視界が真っ赤に染まって、顔面がまるごとえぐり取られたと思った。
長く伸びた爪が角膜から水晶体までを割り、水分やゼリー状の構造体をまき散らす。鳥がついばむように滅多刺しに、片方の眼も同じように損壊した。宵路の視野は真ん中から欠けて、暗い穴に周囲の景色が吸いこまれてブラックアウトしていく。

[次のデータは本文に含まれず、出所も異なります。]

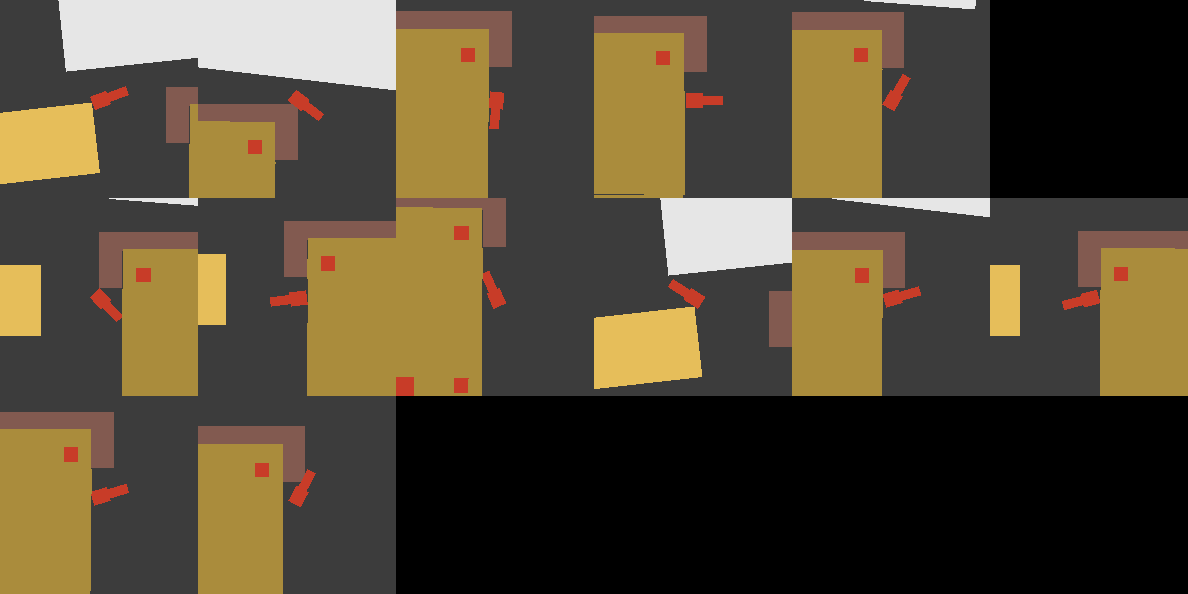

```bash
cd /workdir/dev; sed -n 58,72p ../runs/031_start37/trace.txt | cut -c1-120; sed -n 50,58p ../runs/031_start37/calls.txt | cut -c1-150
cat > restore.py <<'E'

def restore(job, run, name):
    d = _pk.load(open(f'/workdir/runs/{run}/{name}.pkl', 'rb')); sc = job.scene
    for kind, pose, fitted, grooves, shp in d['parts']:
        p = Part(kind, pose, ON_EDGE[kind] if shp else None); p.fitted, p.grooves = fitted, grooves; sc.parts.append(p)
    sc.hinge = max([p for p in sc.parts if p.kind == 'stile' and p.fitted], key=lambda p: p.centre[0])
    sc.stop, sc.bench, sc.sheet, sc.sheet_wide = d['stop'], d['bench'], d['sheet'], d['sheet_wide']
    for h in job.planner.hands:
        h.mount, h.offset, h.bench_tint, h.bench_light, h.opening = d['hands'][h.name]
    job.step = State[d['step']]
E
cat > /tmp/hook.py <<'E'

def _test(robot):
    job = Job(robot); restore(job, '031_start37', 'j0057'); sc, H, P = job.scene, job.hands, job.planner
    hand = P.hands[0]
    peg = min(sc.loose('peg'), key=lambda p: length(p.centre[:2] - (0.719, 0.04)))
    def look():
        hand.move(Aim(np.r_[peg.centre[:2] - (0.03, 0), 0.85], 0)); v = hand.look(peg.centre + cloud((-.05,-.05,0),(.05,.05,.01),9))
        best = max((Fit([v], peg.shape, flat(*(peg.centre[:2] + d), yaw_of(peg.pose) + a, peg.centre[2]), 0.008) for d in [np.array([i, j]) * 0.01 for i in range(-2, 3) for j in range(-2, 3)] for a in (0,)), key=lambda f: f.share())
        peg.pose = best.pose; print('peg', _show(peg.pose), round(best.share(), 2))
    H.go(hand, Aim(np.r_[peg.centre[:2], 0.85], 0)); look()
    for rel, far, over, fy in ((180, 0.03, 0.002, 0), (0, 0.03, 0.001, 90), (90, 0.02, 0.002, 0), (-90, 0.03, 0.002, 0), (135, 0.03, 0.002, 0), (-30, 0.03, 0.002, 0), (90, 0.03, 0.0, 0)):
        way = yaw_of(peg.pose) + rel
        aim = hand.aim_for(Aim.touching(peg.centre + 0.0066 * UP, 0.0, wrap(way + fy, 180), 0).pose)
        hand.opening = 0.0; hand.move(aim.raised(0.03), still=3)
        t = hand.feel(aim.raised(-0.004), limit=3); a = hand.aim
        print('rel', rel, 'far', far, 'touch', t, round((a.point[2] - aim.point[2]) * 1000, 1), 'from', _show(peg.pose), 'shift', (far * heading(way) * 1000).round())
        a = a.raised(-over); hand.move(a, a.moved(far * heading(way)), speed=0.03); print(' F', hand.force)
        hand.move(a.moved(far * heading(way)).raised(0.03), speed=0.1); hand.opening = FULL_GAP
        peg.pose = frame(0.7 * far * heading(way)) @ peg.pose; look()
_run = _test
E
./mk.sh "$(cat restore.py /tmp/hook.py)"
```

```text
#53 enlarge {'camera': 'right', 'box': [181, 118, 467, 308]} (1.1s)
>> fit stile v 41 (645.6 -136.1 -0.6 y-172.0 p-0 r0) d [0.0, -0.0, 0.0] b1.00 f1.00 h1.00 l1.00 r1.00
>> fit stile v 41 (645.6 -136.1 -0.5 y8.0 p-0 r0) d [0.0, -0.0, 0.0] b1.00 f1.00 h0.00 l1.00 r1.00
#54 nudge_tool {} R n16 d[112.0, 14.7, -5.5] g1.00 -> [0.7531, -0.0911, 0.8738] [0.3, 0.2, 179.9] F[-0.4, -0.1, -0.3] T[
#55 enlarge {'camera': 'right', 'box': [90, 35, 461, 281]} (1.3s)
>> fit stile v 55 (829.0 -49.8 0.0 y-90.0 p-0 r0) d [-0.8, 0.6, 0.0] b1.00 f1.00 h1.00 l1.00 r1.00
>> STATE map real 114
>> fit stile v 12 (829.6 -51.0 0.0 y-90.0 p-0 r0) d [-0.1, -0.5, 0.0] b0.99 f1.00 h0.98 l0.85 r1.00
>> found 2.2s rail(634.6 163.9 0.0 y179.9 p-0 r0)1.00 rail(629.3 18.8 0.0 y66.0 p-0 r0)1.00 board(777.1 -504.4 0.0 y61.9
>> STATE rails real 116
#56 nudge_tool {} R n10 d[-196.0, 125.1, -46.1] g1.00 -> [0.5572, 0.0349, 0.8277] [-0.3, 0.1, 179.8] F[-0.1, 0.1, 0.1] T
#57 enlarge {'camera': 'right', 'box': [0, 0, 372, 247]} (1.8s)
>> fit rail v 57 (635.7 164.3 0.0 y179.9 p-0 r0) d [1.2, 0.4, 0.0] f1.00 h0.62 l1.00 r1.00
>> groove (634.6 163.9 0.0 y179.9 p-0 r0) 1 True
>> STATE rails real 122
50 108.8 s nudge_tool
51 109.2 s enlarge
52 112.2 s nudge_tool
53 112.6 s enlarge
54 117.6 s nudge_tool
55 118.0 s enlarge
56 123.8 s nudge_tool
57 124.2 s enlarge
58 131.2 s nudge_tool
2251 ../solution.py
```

生まれて初めて経験する激痛は、意識を吹き飛ばし、脳も血液も神経も内臓も暴走させる。しかも自分の肉体からは、爆発寸前になっても逃げ場などない。
代わりに痛みのブレーカーが落ちた。このストレスに心臓が耐えられないという脳の反応は速やかだが、狂った神経系は痛覚を再起動してしまう。凪から嵐へ、復活した激痛に沸騰したように血圧が上がる、またブレーカーが落ちる。それが神経のあちこちで爆ぜる火花の速度でくり返し。痛すぎて無感覚になって、痛すぎて感覚過剰になって、耐えるという構えすらとれず
悲鳴はもちろん出た、出たが自身の肺活量をゆうに超える音に喉、肺、
宵路の悲鳴は平和だったカフェテリア内に響き渡り、ナポリタンの皿や、味噌汁の水面、シュガーポットの中の角砂糖などをビリビリと震わせ、居合わせた人々の心胆を寒からしめる。スープでも血液でも、間違いなく冷えたはずだ。
「宵路! 宵路、大丈夫か!?」
「おいタオル! なんか血ィ止めるもんねえか!」
宵路は床の上で魚のようにのた打ち、悶絶した。
誰かが呼んだ救急車が駆けつけ、慈悲深い鎮痛剤が処方されるまで、この地獄は続いた。手術室へ行くが、両の眼球は破壊され、視神経までズタズタにされている。
◆
自分の視力がもう二度と戻ることはない、という事実はなかなか受け容れられるものではない。今置かれている状況が、とんでもなく不自然に感じられるのだ。
たちの悪い冗談、あるいは一時的な何かの間違い。生まれてこの方、一日中目を閉じて過ごしたことなどないのだ。それに夢の中では、カラフルに景色が見える。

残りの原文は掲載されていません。